Published Friday, October 21, 2005

‘Wilma’ leaves bad memories behind

Flooding is nothing new to residents of Big Pond in Old Harbour, St Catherine. However, this time, residents say it is the worst they have ever seen, as the waters washed out furniture, drowned animals, and submerged several houses in the community.
Lloyd Quarries, a resident, said that, on Tuesday morning, he woke up to find water inside his house, forcing himself and his family to flee. “Wi haffi swim out and walk through bushes and come back round fi escape,” Quarries said. He added that the adults had to place the children on top of furniture and then take them out one by one as the water rose in the homes.
Four houses surround Quarries’ property, and the 20 adults and children who live in these houses had to swim out or drown. Further in the community, several houses along Sylvester Drive were also submerged.
Access to the entire community was barely possible.
Residents took the news team to Sylvester Drive using a road through the bushes which had become a muddy lake. A walk that would normally take five minutes using the regular route took 40 minutes.
At Sylvester Drive, tales of the rising waters were even worse. Lorna Myton said that, when she saw the waters rising, she sent her children away to Sandy Bay in Clarendon and escaped just in time before the flood reached her home. Myton, like other residents, said this was the worst flooding they had ever seen. “When it came up last time (Hurricane Emily), only the bottom of the bed was wet, and it was on eight blocks. Now mi can’t even see di roof of mi house,” she said.
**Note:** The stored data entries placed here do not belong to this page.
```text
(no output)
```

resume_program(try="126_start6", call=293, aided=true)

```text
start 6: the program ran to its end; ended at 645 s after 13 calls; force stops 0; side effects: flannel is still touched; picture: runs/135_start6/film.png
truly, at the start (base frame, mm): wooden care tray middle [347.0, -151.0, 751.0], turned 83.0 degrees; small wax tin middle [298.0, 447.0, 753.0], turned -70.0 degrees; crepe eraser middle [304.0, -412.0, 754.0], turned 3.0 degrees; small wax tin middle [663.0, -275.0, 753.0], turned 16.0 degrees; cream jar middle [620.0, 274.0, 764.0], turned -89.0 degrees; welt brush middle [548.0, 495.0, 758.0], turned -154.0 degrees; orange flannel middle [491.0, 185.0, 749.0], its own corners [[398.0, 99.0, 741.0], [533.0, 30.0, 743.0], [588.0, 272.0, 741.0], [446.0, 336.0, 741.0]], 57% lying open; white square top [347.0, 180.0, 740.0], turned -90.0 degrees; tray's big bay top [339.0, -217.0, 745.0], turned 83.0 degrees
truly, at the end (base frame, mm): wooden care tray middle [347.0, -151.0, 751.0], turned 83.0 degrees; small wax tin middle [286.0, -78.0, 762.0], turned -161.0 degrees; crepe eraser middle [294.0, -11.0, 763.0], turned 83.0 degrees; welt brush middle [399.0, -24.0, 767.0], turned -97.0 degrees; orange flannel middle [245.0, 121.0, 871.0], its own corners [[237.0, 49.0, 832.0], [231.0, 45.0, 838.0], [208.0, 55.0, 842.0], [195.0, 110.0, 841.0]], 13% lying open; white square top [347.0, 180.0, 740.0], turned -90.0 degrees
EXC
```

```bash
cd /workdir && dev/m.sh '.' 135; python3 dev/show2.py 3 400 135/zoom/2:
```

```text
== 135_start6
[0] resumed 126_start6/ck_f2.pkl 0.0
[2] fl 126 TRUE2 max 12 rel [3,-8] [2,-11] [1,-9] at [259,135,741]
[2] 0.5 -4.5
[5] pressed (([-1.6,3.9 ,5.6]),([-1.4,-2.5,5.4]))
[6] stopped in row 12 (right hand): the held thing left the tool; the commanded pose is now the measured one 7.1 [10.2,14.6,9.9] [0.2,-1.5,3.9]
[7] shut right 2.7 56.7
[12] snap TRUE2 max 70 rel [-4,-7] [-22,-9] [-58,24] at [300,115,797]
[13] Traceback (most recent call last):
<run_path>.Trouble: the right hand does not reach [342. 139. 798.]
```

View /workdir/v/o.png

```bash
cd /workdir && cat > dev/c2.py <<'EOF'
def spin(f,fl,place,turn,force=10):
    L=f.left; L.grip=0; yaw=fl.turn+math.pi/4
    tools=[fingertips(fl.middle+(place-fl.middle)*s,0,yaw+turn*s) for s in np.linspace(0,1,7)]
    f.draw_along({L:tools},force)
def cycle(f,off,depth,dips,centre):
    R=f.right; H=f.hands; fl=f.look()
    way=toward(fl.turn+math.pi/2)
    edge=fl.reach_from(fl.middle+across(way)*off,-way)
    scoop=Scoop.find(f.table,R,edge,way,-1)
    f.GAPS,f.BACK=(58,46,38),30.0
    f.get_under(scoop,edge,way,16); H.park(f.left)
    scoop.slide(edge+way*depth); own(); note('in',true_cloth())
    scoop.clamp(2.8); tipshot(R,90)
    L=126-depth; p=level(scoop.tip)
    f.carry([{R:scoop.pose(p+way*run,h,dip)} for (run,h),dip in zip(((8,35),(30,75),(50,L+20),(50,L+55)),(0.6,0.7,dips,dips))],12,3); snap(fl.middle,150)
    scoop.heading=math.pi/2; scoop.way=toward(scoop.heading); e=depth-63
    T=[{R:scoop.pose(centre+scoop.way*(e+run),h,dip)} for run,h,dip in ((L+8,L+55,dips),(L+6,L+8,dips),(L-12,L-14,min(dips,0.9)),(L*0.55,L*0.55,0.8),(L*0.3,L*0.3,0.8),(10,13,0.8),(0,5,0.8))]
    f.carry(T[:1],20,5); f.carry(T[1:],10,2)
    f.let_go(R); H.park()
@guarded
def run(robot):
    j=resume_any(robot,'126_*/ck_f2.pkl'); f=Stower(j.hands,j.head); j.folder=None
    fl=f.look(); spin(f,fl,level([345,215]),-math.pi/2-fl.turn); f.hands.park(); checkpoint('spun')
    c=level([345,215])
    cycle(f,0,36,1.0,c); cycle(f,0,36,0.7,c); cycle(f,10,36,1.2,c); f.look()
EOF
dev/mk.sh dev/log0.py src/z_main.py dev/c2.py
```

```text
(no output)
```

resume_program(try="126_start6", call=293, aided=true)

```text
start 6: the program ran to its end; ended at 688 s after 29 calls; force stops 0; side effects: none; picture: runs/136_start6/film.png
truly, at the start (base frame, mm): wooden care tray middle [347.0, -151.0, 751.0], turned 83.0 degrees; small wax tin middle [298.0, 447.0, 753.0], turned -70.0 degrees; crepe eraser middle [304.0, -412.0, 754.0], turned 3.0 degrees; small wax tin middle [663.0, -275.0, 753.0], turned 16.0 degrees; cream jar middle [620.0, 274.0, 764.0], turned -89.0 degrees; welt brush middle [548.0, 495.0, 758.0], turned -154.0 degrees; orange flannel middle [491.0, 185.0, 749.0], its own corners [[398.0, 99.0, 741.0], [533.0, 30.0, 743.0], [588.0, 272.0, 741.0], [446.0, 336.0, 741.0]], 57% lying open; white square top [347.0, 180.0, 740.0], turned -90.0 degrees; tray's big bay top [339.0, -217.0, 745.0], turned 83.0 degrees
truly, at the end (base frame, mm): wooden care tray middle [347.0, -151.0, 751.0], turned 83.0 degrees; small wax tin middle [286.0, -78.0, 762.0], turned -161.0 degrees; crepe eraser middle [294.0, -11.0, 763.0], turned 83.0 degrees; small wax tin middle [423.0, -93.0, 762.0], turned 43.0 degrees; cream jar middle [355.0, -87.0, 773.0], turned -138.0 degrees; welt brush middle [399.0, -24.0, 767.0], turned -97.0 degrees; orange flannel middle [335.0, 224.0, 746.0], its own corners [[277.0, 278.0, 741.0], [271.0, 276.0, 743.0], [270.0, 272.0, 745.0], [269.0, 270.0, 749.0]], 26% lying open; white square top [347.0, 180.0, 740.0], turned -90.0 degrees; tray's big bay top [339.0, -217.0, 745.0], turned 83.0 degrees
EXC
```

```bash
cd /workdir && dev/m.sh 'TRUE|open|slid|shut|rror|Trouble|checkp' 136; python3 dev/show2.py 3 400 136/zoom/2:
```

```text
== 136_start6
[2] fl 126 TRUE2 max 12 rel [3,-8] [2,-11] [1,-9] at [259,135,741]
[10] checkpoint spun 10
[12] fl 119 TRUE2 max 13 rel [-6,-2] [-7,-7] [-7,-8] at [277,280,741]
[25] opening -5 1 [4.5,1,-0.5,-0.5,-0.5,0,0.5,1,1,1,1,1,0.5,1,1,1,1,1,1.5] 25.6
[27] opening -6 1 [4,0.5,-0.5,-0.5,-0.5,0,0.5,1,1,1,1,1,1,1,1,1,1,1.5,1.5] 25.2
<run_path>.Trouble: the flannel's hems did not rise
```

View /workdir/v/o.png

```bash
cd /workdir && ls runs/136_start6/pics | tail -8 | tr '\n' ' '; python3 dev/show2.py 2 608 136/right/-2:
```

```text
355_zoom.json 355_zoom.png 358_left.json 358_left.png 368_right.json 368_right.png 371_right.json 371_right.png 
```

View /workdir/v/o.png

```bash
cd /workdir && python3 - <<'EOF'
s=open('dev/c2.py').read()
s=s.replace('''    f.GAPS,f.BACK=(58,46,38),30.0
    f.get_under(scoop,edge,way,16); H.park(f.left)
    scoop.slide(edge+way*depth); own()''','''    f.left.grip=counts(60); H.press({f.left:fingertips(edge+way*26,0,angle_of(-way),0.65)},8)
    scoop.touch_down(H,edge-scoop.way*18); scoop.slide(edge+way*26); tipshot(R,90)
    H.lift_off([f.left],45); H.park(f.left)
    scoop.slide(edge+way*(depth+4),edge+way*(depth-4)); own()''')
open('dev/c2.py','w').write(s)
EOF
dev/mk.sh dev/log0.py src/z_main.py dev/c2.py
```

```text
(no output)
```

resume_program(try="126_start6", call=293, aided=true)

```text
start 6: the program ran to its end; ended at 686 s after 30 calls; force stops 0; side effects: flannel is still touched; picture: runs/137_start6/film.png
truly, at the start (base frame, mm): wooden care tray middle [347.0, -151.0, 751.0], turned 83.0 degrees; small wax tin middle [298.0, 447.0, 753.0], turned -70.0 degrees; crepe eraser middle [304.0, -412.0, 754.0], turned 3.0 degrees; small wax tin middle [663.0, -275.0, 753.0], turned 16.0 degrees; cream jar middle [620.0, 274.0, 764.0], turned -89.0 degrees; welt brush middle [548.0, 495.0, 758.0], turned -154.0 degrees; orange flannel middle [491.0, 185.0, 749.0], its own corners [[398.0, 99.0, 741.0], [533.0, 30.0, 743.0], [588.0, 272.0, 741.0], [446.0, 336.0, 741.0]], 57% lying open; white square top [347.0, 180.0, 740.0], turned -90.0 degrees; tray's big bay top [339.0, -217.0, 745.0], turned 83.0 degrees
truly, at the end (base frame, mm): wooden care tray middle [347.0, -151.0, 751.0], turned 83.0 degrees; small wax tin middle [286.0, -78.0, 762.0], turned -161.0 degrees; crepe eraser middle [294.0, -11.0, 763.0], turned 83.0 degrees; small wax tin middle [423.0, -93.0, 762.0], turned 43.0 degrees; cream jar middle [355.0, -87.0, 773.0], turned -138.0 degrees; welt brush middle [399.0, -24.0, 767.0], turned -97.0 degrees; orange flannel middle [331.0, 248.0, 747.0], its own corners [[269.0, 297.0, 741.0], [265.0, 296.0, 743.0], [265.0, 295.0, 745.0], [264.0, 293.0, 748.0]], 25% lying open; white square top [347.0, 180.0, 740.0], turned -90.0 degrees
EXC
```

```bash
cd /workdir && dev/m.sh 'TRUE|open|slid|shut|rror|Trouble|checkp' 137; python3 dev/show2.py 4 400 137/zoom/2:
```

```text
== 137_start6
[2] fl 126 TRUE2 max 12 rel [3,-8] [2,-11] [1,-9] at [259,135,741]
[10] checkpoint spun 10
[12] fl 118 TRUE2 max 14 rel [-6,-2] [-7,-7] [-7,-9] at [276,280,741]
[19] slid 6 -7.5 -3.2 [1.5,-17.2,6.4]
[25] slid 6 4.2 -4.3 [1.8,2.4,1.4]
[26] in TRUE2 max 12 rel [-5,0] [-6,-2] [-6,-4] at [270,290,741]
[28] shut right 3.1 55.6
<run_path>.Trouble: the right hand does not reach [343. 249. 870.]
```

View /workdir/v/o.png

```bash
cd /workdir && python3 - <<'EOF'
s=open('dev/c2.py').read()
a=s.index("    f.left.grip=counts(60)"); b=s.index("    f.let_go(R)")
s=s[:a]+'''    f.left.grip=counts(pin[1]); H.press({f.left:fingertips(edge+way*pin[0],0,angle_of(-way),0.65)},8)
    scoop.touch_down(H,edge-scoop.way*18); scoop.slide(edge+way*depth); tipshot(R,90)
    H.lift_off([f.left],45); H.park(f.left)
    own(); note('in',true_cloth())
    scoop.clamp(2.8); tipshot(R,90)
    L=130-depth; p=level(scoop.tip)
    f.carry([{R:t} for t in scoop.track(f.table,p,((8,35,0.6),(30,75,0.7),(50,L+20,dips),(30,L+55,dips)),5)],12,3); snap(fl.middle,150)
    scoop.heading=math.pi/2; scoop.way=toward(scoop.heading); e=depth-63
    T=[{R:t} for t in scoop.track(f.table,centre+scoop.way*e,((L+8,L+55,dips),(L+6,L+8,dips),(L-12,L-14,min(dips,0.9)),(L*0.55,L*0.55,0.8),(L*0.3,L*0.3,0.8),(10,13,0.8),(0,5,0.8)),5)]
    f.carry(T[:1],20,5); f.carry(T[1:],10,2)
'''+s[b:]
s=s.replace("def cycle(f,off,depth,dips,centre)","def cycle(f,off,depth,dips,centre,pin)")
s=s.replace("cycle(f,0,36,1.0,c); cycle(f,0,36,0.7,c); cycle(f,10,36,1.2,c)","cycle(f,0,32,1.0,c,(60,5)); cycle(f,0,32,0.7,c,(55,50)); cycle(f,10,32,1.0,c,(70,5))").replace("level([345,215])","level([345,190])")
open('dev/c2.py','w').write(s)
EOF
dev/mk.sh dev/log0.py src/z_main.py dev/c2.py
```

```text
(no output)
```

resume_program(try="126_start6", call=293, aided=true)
Roy Dunn, a taxi driver and chicken farmer whose house was also completely submerged, said he not only lost all his belongings but also dozens of chickens he was rearing. Before Wednesday, Dunn had only been back to his house once, and he said, when he saw it, he could only laugh because it was too painful to cry. “When mi come here yesterday (Wednesday), a only di rust pan mi house top mi coulda see,” he said.
Dunn, who went to buy food when the water came in, could only watch as his mother and sister were trapped inside the house. “Mi buy food and couldn’t carry it go gi dem. A mi nephew seh him a go and tek di food and swim go over di house go give dem di food,” he said.
Many of the marooned residents who could not swim out were eventually rescued by a fisherman who took his boat from Old Harbour Bay and used it to manoeuvre through the floodwaters to reach them.
Some residents who had moved into their neighbours’ two-storey houses were trapped on the upper floors without food or any way to leave.
In the meantime, residents are calling for help, adding that they have no running water or electricity. They say no emergency response team has come to the community to assist or evacuate those who have lost everything in the flood.